Nicht zu tolerieren seien die Missstände, die die Nationale Stelle benannt hat, schreibt Brigitte Döcker in einer E-Mail. Sie ist Vorstandsmitglied des AWO-Bundesverbands, der als freigemeinnütziger Träger zahlreiche Altenpflegeheime in Deutschland betreibt.
"Je nach Fehlerursachen sind Fortbildungen anzubieten, Haltungen zu reflektieren und Verfahrensabläufe weiterzuentwickeln und damit zu verbessern. Aber auch arbeitsrechtliche Konsequenzen sind zu ziehen."
"Wir wollen, dass im Pflegeprozess solche Überlegungen eine Selbstverständlichkeit sind. Insofern ist dieses Delegieren auf Stabsstellen nicht immer nur ein gutes Zeichen, sondern das muss in den Alltag integriert werden. Das ist das, wo wir eigentlich hinwollen."
In einem sind sich fast alle Zuständigen und Akteure in der Pflegebranche einig: Zusätzliche Kontrollen durch den Medizinischen Dienst der Krankenkassen oder die Heimaufsicht seien kontraproduktiv. Der Pflegebevollmächtigte der Bundesregierung, Andreas Westerfellhaus:
"Das schürt Misstrauen, das schürt Ängste, und das dient, glaube ich, nicht einer Qualitätsentwicklung, sondern wir müssen beides im Auge haben. Wir brauchen das Vertrauen. Denn ich sage einfach mal, der weitgrößte Anteil derjenigen, die diese Arbeit leisten, macht das unter einer ungeheuren Kraftanstrengung und macht das hochqualifiziert.
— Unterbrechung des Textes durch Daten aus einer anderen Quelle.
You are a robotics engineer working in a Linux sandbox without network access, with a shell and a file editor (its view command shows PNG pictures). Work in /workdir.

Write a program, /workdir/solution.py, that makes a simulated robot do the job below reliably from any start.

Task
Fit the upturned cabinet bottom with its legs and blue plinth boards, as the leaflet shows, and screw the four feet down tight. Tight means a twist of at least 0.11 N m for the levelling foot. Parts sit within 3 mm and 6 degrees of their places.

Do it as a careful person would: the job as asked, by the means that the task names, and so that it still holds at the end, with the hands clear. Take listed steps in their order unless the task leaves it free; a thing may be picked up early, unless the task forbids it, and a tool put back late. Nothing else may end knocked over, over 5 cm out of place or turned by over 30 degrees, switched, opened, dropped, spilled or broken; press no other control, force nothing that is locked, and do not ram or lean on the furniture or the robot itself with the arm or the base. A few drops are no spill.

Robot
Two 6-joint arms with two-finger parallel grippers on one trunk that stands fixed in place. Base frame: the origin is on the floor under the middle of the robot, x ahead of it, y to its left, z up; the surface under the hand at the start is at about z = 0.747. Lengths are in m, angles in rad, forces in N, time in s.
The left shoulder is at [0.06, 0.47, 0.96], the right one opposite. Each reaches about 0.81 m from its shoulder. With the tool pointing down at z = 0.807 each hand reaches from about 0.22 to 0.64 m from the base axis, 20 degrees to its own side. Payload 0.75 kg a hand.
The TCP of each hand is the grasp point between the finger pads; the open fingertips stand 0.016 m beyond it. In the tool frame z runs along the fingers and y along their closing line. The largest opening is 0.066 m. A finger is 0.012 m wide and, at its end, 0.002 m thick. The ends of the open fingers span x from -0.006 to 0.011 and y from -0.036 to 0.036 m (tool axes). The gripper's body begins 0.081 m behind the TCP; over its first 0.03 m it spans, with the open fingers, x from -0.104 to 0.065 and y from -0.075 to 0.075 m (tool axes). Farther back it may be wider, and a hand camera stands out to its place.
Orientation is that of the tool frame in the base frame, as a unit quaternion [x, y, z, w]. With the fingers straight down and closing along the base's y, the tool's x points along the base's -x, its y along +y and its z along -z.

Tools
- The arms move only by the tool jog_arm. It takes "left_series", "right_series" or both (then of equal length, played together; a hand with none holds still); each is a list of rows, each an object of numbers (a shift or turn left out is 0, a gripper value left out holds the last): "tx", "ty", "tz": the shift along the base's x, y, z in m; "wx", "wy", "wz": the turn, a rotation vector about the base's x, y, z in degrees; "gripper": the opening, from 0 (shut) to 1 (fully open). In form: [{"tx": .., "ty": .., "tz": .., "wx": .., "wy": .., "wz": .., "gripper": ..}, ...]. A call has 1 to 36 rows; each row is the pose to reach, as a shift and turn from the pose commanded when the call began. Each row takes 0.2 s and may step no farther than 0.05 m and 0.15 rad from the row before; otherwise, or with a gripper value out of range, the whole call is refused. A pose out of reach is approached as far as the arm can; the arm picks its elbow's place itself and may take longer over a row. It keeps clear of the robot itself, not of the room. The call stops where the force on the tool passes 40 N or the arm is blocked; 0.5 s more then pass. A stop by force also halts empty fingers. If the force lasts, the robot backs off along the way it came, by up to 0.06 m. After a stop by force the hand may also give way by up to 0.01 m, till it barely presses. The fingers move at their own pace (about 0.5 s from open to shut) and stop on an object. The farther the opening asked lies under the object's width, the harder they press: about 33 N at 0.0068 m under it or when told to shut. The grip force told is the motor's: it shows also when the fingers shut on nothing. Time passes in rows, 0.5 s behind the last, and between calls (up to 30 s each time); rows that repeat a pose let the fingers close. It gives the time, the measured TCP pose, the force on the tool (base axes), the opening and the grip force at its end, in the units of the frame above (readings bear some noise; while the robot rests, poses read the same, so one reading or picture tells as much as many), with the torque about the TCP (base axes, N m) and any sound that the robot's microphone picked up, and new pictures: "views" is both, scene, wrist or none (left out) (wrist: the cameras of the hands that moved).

Und da, wo es Fehlverhalten gibt - wie in anderen Bereichen dieser Gesellschaft -, da müssen wir auch bereit sein, sofort zu reagieren."
Dass in Alten- und Pflegeheimen die Menschrechte eingehalten werden, das will der Jurist Thomas Klie nicht nur den Kontrollinstanzen überlassen. Er sieht darin eine gesamtgesellschaftliche Aufgabe.
"Insofern ist es ganz, ganz wichtig, dass wir den Kontakt zu Institutionen als Bürgerinnen, als Mitbürger, als Freunde, als Nachbarn, als ehemalige Kollegen halten, damit die Menschen, die dort leben, weiterhin nicht nur das Gefühl haben, sondern dass sie auch erleben, dass sie für uns bedeutsam bleiben. Und die soziale Kontrolle in Heimen ist immer noch die wirksamste Kontrolle gegen Menschenrechtsverletzungen."